Why the WTO is right in the solar panel dispute

India must resist the temptation of adopting protectionist measures such as domestic content requirements which are inconsistent with its international obligations.

March 03, 2016 01:35 am | Updated November 17, 2021 03:09 am IST

In a significant ruling last week, a >World Trade Organisation (WTO) panel found that the domestic content requirement imposed under India’s national solar programme is inconsistent with its treaty obligations under the global trading regime. The ruling has been described as yet another instance of archaic trade rules trumping important climate imperatives. However, this criticism is not entirely justified.

Violation of global trading rules

Jay Sanklecha

In 2013, the U.S. brought a complaint before the WTO arguing that the domestic content requirement imposed under India’s national solar programme is in violation of the global trading rules. Specifically, it said, >India has violated its “national treatment” obligation by unfavourably discriminating against imported solar cells and modules. In other words, India was discriminating between solar cells and modules which were otherwise identical on the basis of the national ‘origin’ of the cells and modules, a clear violation of its trade commitment. India principally relied on the ‘government procurement’ justification, which permitted countries to derogate from their national treatment obligation provided that the measure was related to “the procurement by governmental agencies of products purchased for governmental purposes and not with a view to commercial resale or use in production of goods for commercial sale”. India also argued that the measure was justified under the general exceptions since it was necessary to secure compliance with its domestic and international law obligations relating to ecologically sustainable development and climate change.

The panel, in its 140-page report, examined in detail the submission of the parties and rightly concluded that India, by imposing a mandatory domestic content requirement, had violated its national treatment obligation. In so far as the government procurement derogation was concerned, the panel found that the product being subject to the domestic content requirement was solar cells and modules, but the product that was ultimately procured or purchased by the government was electricity. The domestic content requirement was therefore not an instance of “government procurement”. Finally, the panel found that since India failed to point out any specific obligation having “direct effect in India” or “forming part of its domestic legal system”, which “obligated” India to impose the particular domestic content requirement, the general exception was not available to the Indian government in the instant case.

Use of clean energy The ruling, however, has come under intense criticism, particularly from environmentalists, as undermining India’s efforts towards promoting the use of clean energy. However, there appears to be no rational basis for how mandatory local content requirements contribute towards promoting the use of clean energy. If the objective is to produce more clean energy, then solar power producers should be free to choose energy-generation equipment on the basis of price and quality, irrespective of whether they are manufactured locally or not.

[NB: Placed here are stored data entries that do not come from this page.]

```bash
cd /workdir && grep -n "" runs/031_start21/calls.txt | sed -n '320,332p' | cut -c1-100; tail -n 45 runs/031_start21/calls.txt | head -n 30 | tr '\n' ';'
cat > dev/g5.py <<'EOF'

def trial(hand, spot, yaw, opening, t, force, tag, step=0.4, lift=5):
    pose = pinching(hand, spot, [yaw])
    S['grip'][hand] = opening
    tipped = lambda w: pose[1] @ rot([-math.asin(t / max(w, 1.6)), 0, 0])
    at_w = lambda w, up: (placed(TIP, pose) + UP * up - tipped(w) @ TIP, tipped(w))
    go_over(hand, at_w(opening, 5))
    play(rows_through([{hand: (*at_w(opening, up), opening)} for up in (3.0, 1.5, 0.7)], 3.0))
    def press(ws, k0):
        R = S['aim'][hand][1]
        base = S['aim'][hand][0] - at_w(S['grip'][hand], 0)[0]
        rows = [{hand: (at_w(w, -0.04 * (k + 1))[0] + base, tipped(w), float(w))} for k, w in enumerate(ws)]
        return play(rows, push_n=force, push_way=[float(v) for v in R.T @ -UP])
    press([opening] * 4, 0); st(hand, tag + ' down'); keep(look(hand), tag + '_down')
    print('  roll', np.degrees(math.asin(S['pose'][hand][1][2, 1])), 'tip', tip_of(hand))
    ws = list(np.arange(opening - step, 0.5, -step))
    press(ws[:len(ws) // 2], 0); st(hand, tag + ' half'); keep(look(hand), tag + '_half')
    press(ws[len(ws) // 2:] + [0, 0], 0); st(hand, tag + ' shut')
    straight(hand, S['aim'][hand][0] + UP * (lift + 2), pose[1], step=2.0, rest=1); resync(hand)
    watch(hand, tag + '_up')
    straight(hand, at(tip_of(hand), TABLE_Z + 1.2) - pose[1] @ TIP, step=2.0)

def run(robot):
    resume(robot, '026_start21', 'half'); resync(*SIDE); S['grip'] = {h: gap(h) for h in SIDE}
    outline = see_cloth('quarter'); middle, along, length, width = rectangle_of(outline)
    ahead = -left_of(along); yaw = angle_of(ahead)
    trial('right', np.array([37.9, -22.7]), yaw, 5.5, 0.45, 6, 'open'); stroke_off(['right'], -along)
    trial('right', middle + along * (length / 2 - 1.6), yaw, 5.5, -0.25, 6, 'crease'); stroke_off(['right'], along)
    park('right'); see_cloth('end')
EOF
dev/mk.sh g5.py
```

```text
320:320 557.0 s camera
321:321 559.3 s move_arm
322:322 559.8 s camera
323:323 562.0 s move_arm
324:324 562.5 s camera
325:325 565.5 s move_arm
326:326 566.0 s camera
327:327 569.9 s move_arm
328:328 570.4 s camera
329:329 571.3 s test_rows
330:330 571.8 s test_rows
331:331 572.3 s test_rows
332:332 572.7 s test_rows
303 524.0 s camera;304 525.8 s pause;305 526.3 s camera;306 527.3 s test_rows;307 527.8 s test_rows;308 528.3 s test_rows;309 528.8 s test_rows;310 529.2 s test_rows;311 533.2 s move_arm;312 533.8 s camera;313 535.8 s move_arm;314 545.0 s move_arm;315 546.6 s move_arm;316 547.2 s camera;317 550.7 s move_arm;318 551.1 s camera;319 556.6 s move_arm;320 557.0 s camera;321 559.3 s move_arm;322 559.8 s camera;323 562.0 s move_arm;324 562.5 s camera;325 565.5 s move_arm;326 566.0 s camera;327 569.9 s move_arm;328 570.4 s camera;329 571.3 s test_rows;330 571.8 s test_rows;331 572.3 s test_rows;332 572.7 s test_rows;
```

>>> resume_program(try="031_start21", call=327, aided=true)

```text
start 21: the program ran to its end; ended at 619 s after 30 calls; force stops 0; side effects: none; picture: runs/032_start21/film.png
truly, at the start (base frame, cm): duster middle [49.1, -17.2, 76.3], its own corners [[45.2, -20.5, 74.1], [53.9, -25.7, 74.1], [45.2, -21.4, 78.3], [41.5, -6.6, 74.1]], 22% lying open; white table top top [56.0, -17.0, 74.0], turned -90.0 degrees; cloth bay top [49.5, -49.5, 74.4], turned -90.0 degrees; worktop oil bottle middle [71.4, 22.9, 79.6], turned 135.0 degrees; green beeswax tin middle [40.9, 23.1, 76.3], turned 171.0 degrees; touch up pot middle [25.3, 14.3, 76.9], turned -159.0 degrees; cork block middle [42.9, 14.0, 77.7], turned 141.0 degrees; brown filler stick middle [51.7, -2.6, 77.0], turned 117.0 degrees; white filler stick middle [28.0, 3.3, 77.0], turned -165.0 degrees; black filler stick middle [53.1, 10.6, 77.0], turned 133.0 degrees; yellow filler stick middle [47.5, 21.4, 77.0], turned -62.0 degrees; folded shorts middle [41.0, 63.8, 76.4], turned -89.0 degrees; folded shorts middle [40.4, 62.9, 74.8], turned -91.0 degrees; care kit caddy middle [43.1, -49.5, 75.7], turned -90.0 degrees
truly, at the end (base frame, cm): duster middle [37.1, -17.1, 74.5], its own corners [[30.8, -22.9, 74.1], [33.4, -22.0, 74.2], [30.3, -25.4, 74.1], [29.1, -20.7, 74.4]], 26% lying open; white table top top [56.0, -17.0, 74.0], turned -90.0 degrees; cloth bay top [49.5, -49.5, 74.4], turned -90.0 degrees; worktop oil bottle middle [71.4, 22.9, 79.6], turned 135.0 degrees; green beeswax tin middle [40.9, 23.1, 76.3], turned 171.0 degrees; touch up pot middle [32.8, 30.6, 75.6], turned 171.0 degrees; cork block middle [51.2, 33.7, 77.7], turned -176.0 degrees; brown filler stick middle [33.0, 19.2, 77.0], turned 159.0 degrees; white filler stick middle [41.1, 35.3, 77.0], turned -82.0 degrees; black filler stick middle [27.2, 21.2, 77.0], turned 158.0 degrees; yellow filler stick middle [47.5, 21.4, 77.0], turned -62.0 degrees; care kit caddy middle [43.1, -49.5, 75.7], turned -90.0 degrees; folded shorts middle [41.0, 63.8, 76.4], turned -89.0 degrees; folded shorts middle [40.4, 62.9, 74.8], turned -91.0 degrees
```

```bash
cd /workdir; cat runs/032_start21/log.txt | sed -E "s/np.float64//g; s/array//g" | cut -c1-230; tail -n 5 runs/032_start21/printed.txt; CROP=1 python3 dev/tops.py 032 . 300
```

In fact, by mandatorily requiring solar power producers to buy locally, the government is imposing an additional cost, usually passed on to the ultimate consumer, for the production of clean energy. The decision may therefore stand to benefit the interest of the ultimate consumer. It is entirely possible to give preferential treatment to clean energies (in the form of tax rebates for solar power producers and so on) without requiring mandatory local content. Perhaps, what is even more instructive is the fact that India during its submissions before the WTO did not invoke the general exceptions under article XX(b) or (g) of the General Agreement on Tariffs and Trade typically relied upon in trade disputes by parties seeking to protect their domestic regulations on ‘environmental’ or ‘health’ grounds. India therefore did not itself believe that the local content requirement under the programme was imposed for the ‘conservation’ of ‘clean air’.

>The panel ruling, however, is not final and reports indicate that India will prefer an appeal to the appellate body. Simultaneously, India may be exploring the option of filing a counter complaint against the U.S., with several states in the U.S. such as Michigan, Texas and California having also reportedly been accused of employing mandatory local content requirements in the renewable energies sector.

Nevertheless, amidst the cacophony of the Prime Minister’s ‘Make in India’ campaign, India must resist the temptation of adopting protectionist measures such as domestic content requirements which are inconsistent with its international obligations. Domestic content measures, despite their immediate political gains, have a tendency to skew competition. Manufacturers must remain free to select inputs based solely on quality and price, irrespective of the origin. The Modi government must continue working towards building a business and regulatory environment which is conducive to manufacturing. This would require systemic changes in the form of simpler, transparent and consistent laws and effective dispute resolution mechanisms.

(Jay Manoj Sanklecha is a graduate of the West Bengal National University of Juridical Sciences, Kolkata, and is working with a law firm in Mumbai.)